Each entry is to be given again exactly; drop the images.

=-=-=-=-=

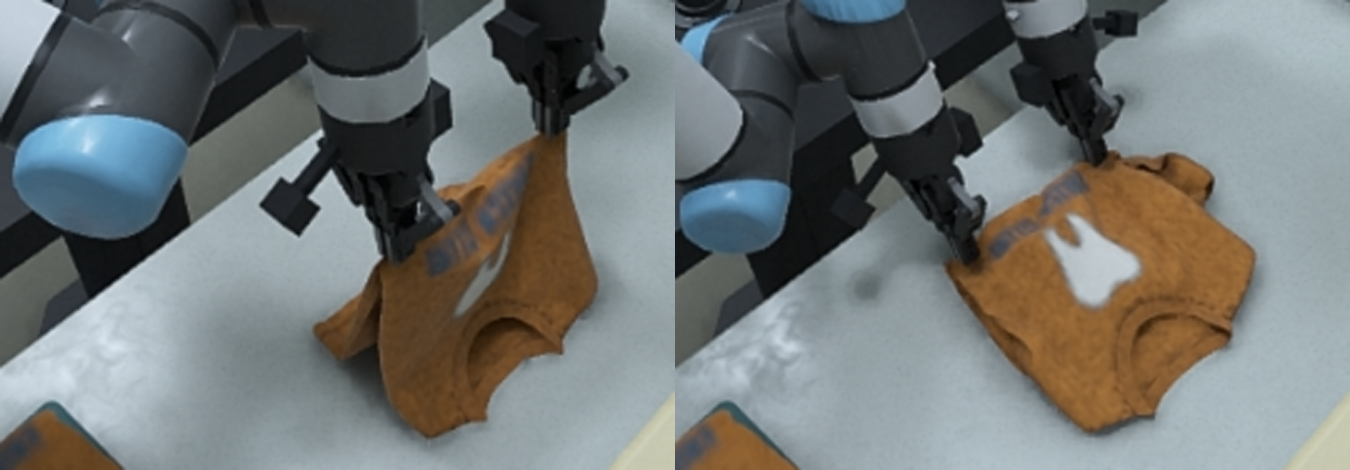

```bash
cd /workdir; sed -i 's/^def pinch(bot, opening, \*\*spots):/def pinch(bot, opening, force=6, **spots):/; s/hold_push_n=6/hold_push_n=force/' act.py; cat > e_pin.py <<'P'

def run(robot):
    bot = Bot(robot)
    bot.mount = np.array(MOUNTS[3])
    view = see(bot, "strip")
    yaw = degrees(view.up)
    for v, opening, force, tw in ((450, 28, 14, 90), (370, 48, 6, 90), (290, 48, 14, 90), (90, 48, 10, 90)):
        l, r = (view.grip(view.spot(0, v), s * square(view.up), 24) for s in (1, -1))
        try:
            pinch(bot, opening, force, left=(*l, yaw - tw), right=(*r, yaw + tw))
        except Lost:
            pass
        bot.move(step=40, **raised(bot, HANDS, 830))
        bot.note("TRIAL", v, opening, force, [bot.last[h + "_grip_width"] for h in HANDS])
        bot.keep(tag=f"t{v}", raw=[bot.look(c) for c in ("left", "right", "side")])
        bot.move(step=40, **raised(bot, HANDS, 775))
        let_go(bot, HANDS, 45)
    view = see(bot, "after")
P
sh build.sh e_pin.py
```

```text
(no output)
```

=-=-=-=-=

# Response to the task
```bash
cd /workdir; sed -i 's/^def pinch(bot, opening, \*\*spots):/def pinch(bot, opening, force=6, **spots):/; s/hold_push_n=6/hold_push_n=force/' act.py; cat > e_pin.py <<'P'

def run(robot):
    bot = Bot(robot)
    bot.mount = np.array(MOUNTS[3])
    view = see(bot, "strip")
    yaw = degrees(view.up)
    for v, opening, force, tw in ((450, 28, 14, 90), (370, 48, 6, 90), (290, 48, 14, 90), (90, 48, 10, 90)):
        l, r = (view.grip(view.spot(0, v), s * square(view.up), 24) for s in (1, -1))
        try:
            pinch(bot, opening, force, left=(*l, yaw - tw), right=(*r, yaw + tw))
        except Lost:
            pass
        bot.move(step=40, **raised(bot, HANDS, 830))
        bot.note("TRIAL", v, opening, force, [bot.last[h + "_grip_width"] for h in HANDS])
        bot.keep(tag=f"t{v}", raw=[bot.look(c) for c in ("left", "right", "side")])
        bot.move(step=40, **raised(bot, HANDS, 775))
        let_go(bot, HANDS, 45)
    view = see(bot, "after")
P
sh build.sh e_pin.py
```

```text
(no output)
```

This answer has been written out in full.